El primer encuentro entre ambos tuvo lugar el pasado 3 de marzo, cuando Argentina se desplazó a Múnich para disputar un amistoso contra la "Mannschaft".
Pretoria, Sudáfrica.- El próximo sábado, cuando el joven Thomas Müller salte al césped del Green Poitn de Ciudad del Cabo y Diego Armando Maradona se siente en el banquillo del mismo estadio, será la segunda vez que los dos hombres se crucen.

El primer encuentro entre ambos tuvo lugar el pasado 3 de marzo, cuando Argentina se desplazó a Múnich para disputar un amistoso contra la "Mannschaft".

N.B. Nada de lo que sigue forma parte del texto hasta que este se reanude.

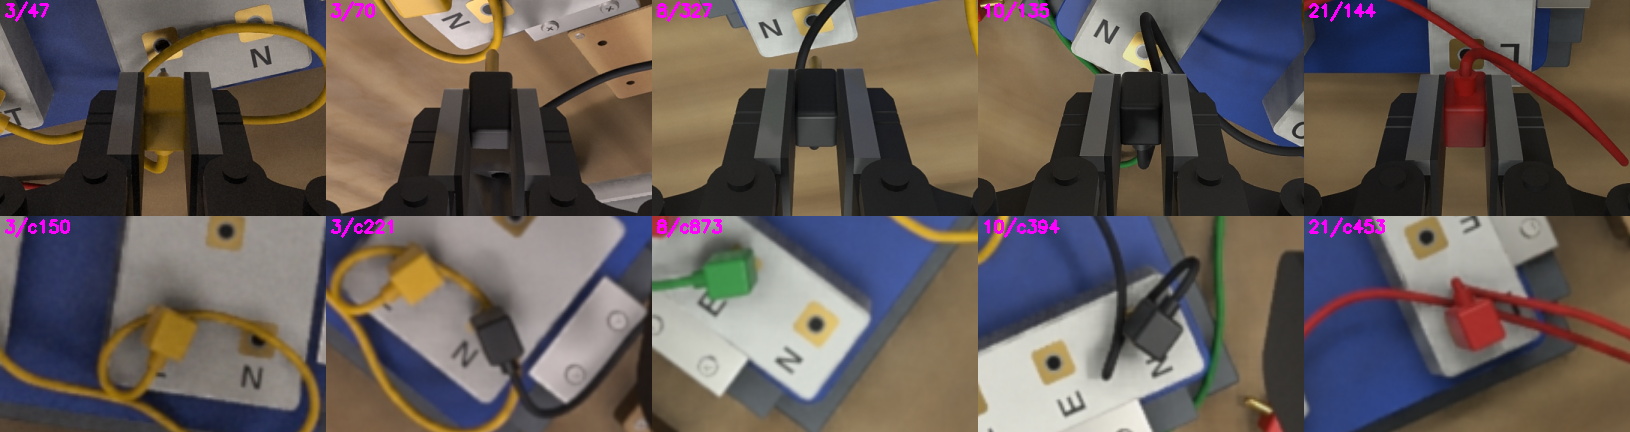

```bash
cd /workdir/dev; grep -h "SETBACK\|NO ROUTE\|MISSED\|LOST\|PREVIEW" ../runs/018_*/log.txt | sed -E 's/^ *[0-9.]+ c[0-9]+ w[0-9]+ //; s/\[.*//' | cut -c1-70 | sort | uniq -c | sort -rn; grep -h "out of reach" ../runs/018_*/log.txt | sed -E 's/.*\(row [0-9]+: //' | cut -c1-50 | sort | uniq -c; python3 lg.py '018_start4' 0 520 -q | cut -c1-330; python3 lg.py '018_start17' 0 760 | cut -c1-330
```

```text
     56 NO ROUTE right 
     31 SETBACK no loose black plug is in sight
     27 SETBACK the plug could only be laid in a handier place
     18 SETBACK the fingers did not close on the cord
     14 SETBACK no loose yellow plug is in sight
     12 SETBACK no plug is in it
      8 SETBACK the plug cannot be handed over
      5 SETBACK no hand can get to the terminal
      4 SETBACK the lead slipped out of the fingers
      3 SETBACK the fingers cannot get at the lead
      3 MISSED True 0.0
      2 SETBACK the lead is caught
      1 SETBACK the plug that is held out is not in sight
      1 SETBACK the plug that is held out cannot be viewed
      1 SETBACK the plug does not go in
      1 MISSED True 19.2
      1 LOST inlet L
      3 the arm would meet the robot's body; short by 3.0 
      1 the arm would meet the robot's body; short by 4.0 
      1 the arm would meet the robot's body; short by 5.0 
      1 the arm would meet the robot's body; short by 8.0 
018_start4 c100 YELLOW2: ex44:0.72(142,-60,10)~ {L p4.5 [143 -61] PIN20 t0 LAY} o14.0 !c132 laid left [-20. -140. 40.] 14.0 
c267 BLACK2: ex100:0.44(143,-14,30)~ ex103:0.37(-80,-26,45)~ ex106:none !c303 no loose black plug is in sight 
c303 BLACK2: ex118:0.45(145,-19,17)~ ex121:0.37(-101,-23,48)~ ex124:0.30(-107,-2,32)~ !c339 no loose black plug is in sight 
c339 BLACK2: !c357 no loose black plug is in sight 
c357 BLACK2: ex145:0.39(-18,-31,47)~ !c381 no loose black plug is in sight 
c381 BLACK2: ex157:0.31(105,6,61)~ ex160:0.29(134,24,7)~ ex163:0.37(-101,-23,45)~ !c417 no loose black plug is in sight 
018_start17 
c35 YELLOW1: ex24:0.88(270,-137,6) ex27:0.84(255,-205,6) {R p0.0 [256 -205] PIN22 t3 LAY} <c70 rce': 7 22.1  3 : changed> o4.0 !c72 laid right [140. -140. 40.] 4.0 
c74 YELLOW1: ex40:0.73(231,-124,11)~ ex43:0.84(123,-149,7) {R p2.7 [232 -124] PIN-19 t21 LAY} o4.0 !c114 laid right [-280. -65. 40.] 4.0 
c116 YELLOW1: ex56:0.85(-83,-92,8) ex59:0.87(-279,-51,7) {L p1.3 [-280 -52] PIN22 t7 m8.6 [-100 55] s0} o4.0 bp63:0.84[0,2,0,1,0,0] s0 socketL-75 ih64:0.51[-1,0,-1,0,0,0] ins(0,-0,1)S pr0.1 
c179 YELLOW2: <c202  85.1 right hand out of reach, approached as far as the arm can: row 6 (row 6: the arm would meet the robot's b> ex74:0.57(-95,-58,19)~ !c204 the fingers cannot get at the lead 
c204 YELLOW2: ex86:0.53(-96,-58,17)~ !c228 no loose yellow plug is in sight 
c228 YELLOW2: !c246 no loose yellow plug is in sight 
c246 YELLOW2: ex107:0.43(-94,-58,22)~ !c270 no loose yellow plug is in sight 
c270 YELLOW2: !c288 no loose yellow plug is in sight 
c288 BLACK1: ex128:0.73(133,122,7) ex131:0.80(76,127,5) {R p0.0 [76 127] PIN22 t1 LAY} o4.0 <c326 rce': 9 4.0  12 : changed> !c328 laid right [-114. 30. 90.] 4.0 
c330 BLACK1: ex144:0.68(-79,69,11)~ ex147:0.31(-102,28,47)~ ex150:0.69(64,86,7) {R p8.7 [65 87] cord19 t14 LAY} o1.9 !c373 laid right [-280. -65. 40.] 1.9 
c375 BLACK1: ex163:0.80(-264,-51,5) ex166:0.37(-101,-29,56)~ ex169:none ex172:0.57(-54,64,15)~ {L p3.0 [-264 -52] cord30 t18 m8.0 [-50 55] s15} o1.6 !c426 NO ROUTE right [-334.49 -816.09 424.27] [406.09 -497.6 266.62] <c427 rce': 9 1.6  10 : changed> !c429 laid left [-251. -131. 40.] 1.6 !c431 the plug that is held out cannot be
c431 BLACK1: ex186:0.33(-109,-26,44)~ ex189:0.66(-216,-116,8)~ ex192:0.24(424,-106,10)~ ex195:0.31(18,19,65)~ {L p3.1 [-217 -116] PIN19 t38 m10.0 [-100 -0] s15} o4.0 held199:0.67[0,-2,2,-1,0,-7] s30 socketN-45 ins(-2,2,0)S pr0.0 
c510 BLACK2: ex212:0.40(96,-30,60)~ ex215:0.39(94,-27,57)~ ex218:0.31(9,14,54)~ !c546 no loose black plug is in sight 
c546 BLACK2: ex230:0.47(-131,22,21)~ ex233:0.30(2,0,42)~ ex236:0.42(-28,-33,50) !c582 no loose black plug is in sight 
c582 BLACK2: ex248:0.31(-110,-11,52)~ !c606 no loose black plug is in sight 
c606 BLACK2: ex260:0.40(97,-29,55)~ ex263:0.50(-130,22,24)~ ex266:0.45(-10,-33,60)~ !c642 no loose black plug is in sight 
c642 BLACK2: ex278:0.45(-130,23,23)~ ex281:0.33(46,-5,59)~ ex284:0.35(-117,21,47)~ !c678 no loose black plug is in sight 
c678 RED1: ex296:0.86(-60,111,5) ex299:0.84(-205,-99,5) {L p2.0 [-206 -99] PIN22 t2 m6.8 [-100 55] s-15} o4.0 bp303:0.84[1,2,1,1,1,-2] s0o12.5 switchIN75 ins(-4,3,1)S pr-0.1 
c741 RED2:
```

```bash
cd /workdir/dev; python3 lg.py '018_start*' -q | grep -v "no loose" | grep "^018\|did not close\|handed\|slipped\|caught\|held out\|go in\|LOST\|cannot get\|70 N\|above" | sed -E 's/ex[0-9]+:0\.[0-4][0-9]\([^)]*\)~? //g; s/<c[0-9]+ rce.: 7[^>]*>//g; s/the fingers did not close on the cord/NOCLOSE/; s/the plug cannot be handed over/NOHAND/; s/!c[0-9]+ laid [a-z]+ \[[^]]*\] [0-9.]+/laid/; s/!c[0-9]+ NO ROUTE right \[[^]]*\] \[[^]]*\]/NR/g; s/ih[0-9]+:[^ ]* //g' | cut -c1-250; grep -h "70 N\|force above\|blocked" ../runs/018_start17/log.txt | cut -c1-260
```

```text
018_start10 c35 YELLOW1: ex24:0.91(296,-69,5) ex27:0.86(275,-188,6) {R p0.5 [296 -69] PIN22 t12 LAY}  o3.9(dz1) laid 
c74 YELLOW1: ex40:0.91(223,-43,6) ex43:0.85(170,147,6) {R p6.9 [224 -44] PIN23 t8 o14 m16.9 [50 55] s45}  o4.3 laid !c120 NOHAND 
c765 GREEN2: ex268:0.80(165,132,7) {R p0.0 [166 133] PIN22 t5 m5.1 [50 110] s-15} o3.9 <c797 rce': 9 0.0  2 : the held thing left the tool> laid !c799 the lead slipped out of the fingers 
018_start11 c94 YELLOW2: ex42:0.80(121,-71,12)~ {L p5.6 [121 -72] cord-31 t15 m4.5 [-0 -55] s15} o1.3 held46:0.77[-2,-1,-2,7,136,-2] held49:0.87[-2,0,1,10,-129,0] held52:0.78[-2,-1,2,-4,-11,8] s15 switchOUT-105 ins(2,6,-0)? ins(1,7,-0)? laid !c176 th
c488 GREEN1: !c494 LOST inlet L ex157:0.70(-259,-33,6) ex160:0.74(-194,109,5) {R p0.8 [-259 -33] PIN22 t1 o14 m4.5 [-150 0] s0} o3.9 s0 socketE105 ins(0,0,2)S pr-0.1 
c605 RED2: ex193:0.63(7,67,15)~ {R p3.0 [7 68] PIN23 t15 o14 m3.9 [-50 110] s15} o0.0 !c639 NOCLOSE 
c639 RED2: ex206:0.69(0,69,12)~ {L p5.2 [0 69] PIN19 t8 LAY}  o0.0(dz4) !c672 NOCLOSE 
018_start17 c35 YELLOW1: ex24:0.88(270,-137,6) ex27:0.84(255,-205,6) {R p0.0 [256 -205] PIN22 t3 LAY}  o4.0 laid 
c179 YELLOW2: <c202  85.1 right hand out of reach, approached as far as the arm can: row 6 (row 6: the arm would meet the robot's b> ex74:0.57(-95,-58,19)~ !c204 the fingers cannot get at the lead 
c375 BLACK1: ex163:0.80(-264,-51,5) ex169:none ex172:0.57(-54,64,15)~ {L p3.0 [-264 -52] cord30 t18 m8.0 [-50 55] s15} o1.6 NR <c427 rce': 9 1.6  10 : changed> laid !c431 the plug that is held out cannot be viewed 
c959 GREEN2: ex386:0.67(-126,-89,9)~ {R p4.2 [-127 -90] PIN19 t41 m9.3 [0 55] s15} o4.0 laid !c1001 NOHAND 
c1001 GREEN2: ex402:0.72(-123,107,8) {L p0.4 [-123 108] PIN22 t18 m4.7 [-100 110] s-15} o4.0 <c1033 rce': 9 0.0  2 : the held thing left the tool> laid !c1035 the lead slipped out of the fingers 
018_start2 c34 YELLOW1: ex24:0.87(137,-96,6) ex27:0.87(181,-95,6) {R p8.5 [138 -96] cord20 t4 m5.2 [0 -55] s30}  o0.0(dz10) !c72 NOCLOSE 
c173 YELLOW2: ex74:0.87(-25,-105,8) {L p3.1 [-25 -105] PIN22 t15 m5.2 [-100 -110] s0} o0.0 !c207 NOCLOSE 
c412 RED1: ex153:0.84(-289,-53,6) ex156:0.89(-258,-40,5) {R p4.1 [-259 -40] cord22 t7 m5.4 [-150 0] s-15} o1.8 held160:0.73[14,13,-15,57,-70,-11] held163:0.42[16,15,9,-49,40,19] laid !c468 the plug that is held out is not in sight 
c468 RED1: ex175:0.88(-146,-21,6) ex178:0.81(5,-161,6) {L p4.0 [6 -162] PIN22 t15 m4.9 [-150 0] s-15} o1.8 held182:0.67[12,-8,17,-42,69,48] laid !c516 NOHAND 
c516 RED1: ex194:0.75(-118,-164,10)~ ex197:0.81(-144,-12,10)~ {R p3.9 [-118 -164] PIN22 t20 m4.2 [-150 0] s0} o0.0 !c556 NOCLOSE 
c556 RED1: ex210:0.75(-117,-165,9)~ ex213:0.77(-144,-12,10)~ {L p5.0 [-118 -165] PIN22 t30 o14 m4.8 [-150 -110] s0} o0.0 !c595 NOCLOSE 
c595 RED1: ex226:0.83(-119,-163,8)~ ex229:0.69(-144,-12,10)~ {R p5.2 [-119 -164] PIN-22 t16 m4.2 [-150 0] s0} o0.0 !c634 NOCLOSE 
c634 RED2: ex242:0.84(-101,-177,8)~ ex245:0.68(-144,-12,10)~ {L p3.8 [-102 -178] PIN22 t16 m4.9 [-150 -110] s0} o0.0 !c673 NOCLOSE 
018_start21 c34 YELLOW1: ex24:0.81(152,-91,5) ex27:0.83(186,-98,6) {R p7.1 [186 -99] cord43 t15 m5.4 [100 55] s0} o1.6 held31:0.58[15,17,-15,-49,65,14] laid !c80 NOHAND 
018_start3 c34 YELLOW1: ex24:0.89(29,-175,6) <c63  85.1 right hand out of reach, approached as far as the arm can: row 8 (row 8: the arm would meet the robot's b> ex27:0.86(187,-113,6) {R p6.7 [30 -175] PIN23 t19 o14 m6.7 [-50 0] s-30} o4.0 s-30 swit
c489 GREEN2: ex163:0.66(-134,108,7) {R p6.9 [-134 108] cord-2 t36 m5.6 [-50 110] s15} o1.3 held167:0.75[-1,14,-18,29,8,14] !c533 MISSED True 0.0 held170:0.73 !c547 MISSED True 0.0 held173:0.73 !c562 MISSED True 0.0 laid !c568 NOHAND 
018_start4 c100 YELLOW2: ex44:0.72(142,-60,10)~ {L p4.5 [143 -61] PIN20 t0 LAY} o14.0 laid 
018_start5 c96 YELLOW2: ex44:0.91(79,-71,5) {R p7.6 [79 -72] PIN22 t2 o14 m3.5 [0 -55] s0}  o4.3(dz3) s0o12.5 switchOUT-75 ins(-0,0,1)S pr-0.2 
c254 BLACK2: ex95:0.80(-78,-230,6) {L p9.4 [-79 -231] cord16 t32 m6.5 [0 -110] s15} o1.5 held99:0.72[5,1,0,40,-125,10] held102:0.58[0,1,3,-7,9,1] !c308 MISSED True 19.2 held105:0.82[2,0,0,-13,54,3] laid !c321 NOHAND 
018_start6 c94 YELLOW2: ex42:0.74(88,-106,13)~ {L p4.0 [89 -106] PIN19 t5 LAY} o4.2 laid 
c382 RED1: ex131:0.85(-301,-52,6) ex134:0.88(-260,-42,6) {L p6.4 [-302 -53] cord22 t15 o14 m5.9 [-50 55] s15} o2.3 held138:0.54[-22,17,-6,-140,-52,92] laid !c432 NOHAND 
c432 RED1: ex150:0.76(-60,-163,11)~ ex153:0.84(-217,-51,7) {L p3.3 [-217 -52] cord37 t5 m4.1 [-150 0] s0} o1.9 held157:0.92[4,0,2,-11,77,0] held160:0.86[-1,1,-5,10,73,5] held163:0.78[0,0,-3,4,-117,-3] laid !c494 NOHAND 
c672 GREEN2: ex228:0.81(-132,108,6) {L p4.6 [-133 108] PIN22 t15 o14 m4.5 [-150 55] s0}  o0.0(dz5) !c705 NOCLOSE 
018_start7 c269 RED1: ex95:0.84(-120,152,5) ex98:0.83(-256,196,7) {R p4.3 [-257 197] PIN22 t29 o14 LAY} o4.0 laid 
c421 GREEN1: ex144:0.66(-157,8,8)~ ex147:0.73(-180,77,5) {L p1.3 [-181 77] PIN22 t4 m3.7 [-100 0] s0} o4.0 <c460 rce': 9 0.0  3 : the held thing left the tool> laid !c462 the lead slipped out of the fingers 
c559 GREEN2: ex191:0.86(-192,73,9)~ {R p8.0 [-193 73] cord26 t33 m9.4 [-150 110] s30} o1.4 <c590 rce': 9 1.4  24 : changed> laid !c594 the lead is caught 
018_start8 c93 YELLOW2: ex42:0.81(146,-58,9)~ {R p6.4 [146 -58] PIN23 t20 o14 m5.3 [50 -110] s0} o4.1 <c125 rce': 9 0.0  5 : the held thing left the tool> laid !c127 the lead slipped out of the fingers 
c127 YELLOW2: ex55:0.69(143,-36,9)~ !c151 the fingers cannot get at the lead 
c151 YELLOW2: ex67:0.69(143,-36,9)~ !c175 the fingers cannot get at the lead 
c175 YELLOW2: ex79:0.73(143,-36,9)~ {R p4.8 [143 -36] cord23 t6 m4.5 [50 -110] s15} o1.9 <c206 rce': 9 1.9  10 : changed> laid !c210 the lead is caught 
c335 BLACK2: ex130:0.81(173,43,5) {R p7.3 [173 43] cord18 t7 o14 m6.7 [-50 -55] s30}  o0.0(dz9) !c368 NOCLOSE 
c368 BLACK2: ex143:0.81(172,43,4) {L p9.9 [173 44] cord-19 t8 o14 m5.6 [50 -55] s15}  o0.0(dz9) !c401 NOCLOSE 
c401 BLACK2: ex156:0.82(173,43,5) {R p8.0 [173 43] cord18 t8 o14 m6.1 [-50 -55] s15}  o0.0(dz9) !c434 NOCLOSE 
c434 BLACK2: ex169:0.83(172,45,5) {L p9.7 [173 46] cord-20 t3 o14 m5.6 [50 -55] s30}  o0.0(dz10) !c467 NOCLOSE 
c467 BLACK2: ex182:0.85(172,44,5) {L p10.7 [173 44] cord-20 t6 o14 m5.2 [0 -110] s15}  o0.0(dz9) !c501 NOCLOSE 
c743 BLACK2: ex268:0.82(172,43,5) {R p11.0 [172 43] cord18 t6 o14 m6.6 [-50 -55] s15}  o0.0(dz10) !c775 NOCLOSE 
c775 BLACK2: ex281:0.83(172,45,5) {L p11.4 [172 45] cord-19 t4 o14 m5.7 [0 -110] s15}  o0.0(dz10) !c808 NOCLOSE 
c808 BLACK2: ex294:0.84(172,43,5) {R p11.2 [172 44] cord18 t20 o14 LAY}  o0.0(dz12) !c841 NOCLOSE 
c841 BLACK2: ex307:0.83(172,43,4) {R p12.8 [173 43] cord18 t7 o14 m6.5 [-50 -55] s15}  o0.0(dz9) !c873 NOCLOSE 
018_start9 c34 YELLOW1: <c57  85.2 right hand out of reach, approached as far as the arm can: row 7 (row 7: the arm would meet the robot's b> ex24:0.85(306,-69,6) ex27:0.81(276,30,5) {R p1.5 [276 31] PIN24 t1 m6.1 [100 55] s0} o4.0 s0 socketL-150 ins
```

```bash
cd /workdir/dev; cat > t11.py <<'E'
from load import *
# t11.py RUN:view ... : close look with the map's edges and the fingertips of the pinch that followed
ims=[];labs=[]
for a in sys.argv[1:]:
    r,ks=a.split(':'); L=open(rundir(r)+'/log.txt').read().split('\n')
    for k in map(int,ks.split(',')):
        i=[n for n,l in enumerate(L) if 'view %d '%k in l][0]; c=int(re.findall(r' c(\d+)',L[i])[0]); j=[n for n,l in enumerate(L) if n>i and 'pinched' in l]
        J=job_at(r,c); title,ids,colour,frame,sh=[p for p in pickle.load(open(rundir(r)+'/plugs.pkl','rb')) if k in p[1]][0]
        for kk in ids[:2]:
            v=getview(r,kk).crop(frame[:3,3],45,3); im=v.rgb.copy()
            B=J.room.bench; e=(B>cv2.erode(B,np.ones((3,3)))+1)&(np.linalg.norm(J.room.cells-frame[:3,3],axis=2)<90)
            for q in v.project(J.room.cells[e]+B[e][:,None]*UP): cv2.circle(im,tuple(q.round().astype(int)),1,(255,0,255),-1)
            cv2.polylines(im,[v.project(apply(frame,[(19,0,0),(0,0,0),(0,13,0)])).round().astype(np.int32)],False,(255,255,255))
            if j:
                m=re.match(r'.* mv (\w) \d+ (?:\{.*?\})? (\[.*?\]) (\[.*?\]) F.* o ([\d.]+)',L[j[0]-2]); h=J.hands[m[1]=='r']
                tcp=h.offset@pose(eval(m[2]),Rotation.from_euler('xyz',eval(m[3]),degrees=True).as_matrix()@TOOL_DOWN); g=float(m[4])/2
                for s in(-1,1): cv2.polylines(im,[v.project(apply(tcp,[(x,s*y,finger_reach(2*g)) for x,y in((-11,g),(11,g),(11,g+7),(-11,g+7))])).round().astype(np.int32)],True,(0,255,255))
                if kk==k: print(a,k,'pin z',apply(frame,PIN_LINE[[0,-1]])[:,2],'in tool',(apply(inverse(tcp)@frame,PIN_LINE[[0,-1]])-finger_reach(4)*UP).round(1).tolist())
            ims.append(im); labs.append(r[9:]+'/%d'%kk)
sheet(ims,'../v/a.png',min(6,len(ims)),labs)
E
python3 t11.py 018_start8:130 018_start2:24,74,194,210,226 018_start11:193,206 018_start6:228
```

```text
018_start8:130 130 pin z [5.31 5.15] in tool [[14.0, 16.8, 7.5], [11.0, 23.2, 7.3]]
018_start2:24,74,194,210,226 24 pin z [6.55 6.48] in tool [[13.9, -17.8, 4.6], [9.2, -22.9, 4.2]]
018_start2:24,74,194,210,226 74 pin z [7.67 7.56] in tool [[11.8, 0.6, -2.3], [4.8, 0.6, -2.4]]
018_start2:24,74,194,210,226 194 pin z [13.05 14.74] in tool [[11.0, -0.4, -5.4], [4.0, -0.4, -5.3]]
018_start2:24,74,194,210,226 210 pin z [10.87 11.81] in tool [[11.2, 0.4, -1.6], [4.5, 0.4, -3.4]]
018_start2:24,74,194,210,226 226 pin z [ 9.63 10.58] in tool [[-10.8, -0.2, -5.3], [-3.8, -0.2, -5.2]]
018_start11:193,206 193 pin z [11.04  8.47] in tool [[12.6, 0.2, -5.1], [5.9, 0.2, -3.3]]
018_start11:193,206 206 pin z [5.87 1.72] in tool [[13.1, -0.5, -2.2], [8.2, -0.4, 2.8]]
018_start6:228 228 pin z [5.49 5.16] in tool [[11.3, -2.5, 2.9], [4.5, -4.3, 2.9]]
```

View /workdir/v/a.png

El veterano Maradona se encontró en el estrado de la sala de prensa con un joven desconocido y, creyendo que se trataba de un recogepelotas, abandonó el lugar un tanto desairado.

A Müller, que acudía ante los medios de comunicación para hablar de su primera convocatoria internacional, el hecho le pasó desapercibido.

Pero no a muchos de los asistentes, que estos días, en víspera del duelo entre Argentina y Alemania por un puesto en las semifinales del Mundial de Sudáfrica, lo han recordado.

Desde aquel primer encuentro han pasado muchas cosas. Sobre todo en la vida de Müller, un joven de 20 años que en doce meses ha pasado de la tercera división de su país a encabezar la nómina de anotadores germanos en el Mundial de Sudáfrica.

De ser un desconocido que Maradona no podía identificar, el joven jugador del Bayern de Múnich se ha convertido en una de las estrellas de la competición, en la principal amenaza a la que se enfrenta la albiceleste.

Y Müller no tiene intención esta vez de pasar desapercibido. "Voy a hacer todo lo posible para que se acuerde de mi", asegura el centrocampista alemán.

El prodigio germano asegura que no tiene ningún recuerdo de Maradona como jugador, más allá de las imágenes que ha visto en la tele.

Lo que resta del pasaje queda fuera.